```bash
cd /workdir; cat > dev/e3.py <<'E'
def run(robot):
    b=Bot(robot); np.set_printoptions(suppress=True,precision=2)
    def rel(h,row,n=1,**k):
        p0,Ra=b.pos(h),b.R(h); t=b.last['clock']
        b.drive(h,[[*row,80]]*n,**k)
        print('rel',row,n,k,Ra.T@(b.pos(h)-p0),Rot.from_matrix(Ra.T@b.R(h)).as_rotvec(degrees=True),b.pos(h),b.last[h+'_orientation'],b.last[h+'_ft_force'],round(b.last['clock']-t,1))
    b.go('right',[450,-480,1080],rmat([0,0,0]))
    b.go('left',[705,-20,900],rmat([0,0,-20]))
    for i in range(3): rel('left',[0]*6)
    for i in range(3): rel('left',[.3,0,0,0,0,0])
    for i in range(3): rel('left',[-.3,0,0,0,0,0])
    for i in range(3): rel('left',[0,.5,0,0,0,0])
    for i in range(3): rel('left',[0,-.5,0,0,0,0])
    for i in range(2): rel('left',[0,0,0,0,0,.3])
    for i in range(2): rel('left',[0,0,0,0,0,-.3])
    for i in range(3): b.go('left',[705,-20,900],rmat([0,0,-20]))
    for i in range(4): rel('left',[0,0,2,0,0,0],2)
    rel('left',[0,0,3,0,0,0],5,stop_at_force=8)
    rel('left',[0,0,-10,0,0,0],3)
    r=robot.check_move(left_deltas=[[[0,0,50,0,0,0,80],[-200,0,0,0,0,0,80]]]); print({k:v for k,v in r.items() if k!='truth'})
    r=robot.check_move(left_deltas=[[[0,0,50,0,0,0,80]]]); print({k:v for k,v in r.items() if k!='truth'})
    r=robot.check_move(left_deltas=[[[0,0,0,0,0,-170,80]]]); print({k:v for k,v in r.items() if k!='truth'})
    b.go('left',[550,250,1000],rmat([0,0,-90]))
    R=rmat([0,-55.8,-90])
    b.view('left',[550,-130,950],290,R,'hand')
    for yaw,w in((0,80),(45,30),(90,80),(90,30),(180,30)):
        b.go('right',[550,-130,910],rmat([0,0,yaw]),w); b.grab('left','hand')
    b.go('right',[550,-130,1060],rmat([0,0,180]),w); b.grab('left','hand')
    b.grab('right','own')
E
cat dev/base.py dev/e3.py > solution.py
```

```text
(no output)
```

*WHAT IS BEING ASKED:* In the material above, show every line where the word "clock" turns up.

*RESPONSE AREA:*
        p0,Ra=b.pos(h),b.R(h); t=b.last['clock']
        print('rel',row,n,k,Ra.T@(b.pos(h)-p0),Rot.from_matrix(Ra.T@b.R(h)).as_rotvec(degrees=True),b.pos(h),b.last[h+'_orientation'],b.last[h+'_ft_force'],round(b.last['clock']-t,1))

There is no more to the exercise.